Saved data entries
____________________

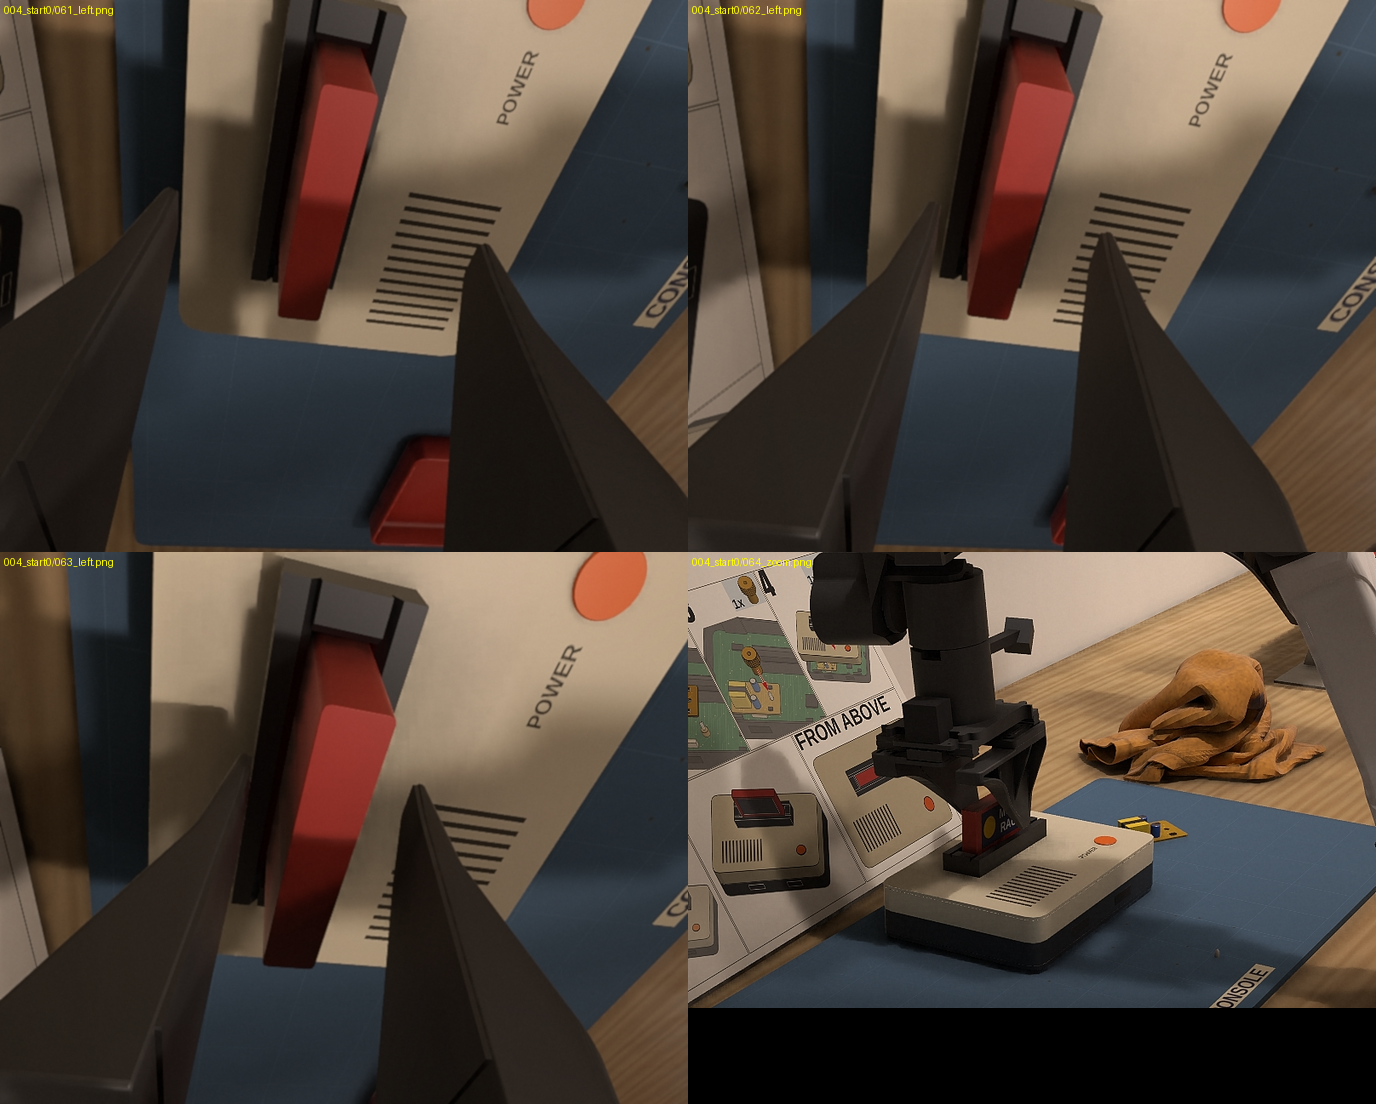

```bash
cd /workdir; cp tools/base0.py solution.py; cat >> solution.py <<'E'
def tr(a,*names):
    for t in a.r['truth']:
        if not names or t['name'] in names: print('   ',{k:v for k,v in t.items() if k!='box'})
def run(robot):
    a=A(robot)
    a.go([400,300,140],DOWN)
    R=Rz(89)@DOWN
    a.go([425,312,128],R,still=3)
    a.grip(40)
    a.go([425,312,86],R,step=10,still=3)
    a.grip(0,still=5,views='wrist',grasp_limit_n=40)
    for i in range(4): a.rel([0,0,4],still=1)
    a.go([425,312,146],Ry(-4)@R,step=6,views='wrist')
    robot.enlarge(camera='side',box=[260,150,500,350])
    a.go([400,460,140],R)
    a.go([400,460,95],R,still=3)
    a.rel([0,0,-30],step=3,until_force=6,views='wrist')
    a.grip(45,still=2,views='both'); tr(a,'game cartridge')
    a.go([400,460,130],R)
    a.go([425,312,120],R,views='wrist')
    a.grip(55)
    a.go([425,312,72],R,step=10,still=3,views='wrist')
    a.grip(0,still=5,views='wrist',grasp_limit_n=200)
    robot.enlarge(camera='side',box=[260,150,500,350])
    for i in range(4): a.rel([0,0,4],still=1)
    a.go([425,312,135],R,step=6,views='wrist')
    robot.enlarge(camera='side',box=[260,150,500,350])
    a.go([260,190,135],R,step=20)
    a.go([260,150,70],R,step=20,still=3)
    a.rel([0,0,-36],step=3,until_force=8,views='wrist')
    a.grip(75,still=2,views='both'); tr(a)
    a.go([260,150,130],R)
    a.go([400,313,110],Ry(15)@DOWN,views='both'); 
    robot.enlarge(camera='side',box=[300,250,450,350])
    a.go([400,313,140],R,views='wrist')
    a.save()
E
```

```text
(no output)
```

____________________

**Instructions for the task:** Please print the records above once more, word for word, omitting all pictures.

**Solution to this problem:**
```bash
cd /workdir; cp tools/base0.py solution.py; cat >> solution.py <<'E'
def tr(a,*names):
    for t in a.r['truth']:
        if not names or t['name'] in names: print('   ',{k:v for k,v in t.items() if k!='box'})
def run(robot):
    a=A(robot)
    a.go([400,300,140],DOWN)
    R=Rz(89)@DOWN
    a.go([425,312,128],R,still=3)
    a.grip(40)
    a.go([425,312,86],R,step=10,still=3)
    a.grip(0,still=5,views='wrist',grasp_limit_n=40)
    for i in range(4): a.rel([0,0,4],still=1)
    a.go([425,312,146],Ry(-4)@R,step=6,views='wrist')
    robot.enlarge(camera='side',box=[260,150,500,350])
    a.go([400,460,140],R)
    a.go([400,460,95],R,still=3)
    a.rel([0,0,-30],step=3,until_force=6,views='wrist')
    a.grip(45,still=2,views='both'); tr(a,'game cartridge')
    a.go([400,460,130],R)
    a.go([425,312,120],R,views='wrist')
    a.grip(55)
    a.go([425,312,72],R,step=10,still=3,views='wrist')
    a.grip(0,still=5,views='wrist',grasp_limit_n=200)
    robot.enlarge(camera='side',box=[260,150,500,350])
    for i in range(4): a.rel([0,0,4],still=1)
    a.go([425,312,135],R,step=6,views='wrist')
    robot.enlarge(camera='side',box=[260,150,500,350])
    a.go([260,190,135],R,step=20)
    a.go([260,150,70],R,step=20,still=3)
    a.rel([0,0,-36],step=3,until_force=8,views='wrist')
    a.grip(75,still=2,views='both'); tr(a)
    a.go([260,150,130],R)
    a.go([400,313,110],Ry(15)@DOWN,views='both'); 
    robot.enlarge(camera='side',box=[300,250,450,350])
    a.go([400,313,140],R,views='wrist')
    a.save()
E
```

```text
(no output)
```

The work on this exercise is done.